Limitations and Biases
Domain-limited: Trained only on Python code comments from open-source repositories.
Imbalanced labels: Some categories are relatively underrepresented; performance on these labels can lag behind frequent ones.
Robustness: Behavioral tests show that the current model:
- is deterministic and stable on duplicate inputs,
- aligns with several curated golden examples,
- remains sensitive to some benign text changes (extra whitespace, case changes, typos) unless additional normalization/augmentation is introduced.
Ethical Considerations
- The model reflects the style and biases of the open-source Python projects it was trained on.
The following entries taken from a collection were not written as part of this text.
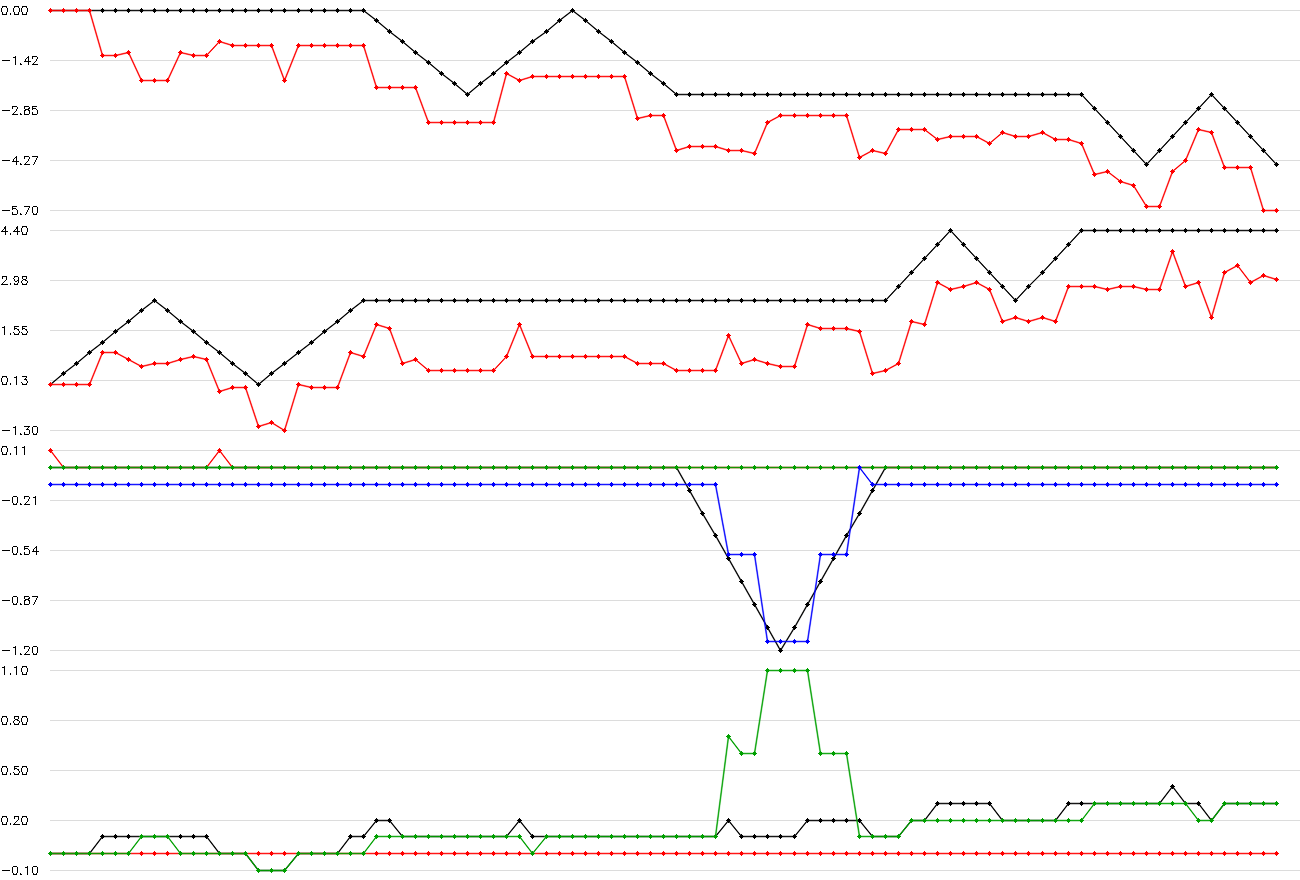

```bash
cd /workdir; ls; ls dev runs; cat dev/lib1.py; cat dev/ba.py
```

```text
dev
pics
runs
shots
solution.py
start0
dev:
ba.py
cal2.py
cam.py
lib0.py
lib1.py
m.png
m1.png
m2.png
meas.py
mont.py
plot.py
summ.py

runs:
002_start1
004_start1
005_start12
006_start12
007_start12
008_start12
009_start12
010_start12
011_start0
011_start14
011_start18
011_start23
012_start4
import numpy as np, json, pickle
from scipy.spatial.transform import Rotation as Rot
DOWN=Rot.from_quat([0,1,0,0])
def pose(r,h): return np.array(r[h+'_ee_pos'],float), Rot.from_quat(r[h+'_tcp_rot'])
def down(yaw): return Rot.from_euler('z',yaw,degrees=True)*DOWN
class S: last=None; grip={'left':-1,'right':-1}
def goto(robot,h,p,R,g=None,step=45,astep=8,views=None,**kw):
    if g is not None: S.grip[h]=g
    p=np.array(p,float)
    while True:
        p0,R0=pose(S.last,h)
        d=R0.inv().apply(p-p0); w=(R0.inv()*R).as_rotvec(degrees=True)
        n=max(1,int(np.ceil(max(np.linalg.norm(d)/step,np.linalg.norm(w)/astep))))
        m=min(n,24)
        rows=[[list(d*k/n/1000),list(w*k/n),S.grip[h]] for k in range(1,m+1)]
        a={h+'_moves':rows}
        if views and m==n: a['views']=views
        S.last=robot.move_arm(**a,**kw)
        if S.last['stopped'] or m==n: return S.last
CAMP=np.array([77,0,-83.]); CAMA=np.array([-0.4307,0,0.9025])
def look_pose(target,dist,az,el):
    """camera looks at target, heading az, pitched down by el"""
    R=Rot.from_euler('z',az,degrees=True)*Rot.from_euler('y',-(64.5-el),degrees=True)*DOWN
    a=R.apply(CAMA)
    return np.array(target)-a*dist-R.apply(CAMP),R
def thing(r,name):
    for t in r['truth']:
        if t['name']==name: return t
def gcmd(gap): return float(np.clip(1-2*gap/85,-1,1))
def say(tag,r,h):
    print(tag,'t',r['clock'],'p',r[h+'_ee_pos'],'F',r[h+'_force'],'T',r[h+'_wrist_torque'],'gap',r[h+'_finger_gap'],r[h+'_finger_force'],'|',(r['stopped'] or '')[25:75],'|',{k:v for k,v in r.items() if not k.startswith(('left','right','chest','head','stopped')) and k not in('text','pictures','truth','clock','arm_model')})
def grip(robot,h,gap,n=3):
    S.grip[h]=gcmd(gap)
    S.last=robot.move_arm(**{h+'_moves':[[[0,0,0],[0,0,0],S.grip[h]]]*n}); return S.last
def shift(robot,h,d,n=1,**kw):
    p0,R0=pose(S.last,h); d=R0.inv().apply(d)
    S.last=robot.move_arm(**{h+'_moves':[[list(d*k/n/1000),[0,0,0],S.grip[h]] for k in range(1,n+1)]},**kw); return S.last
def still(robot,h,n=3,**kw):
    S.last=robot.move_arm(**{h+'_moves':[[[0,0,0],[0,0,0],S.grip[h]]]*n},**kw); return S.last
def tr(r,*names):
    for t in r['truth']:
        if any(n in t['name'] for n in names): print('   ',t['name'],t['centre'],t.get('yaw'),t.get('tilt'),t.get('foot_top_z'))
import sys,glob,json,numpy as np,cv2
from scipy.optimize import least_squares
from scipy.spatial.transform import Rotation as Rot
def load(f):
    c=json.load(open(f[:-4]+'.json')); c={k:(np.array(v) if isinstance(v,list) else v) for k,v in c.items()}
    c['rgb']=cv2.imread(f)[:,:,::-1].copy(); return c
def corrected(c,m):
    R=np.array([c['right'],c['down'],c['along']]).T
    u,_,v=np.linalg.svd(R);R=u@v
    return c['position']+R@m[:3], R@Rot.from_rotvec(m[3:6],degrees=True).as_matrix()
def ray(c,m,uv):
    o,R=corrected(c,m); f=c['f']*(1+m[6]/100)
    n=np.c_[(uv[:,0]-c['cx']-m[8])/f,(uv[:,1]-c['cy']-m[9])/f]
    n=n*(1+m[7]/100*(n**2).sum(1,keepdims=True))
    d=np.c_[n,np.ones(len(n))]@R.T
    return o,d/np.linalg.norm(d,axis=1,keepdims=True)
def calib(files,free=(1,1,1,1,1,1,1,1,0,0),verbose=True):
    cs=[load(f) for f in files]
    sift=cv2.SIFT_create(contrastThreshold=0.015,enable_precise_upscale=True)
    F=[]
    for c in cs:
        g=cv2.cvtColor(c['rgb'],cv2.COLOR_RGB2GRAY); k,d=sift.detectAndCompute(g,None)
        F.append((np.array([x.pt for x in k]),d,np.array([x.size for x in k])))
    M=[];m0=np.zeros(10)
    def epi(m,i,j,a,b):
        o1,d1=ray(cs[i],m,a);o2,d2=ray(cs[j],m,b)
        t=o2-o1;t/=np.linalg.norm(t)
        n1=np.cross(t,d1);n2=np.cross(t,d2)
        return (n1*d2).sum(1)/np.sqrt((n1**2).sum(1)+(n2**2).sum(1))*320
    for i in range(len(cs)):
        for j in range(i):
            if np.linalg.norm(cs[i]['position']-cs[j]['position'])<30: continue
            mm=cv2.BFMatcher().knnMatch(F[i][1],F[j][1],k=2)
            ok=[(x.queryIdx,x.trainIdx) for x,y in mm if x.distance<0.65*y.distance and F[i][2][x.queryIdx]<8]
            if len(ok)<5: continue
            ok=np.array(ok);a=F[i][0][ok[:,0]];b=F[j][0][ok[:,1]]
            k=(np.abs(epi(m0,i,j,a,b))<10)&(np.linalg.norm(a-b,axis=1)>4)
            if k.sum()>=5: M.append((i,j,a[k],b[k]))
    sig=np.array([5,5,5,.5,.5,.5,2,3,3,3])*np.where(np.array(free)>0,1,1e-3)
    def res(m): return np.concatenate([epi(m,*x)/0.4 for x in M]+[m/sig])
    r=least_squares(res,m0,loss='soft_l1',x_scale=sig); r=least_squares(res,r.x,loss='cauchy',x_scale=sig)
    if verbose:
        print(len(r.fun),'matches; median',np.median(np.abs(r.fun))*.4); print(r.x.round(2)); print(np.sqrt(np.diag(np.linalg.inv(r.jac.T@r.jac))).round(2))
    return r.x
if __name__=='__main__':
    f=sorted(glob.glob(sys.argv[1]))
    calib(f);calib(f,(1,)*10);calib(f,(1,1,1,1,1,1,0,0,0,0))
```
- It does not filter offensive or inappropriate content in comments; it only predicts semantic categories.
- Outputs should be treated as assistive signals, not as authoritative judgements.
Citation
If you use this model in academic work or derived systems, please cite:
TheClouds Team. "NLBSE'26 Code Comment Classification – Python Model." 2025.
BibTeX:
@misc{theclouds_nlbse26_code_comment_classification_python,
title = {NLBSE'26 Code Comment Classification: Python Model},
author = {TheClouds Team},
year = {2025},
note = {Model available on Hugging Face},
howpublished = {\url{To be published}}
}
Contact:
For questions, feedback, or collaboration requests related to this model, please contact:
Giacomo Signorile: g.signorile14@studenti.uniba.it Davide Pio Posa: d.posa3@studenti.uniba.it Marco Lillo: m.lillo21@studenti.uniba.it Rebecca Margiotta: m.margiotta5@studenti.uniba.it Adriano Gentile: a.gentile97@studenti.uniba.com
Issue tracker: https://github.com/se4ai2526-uniba/TheClouds
## Acknowledgements
This model was developed as part of research on **Natural Language-Based Software Engineering (NLBSE)** and the **Code Comment Classification** task, building on the NLBSE’26 competition data and earlier SetFit and Random Forest baselines.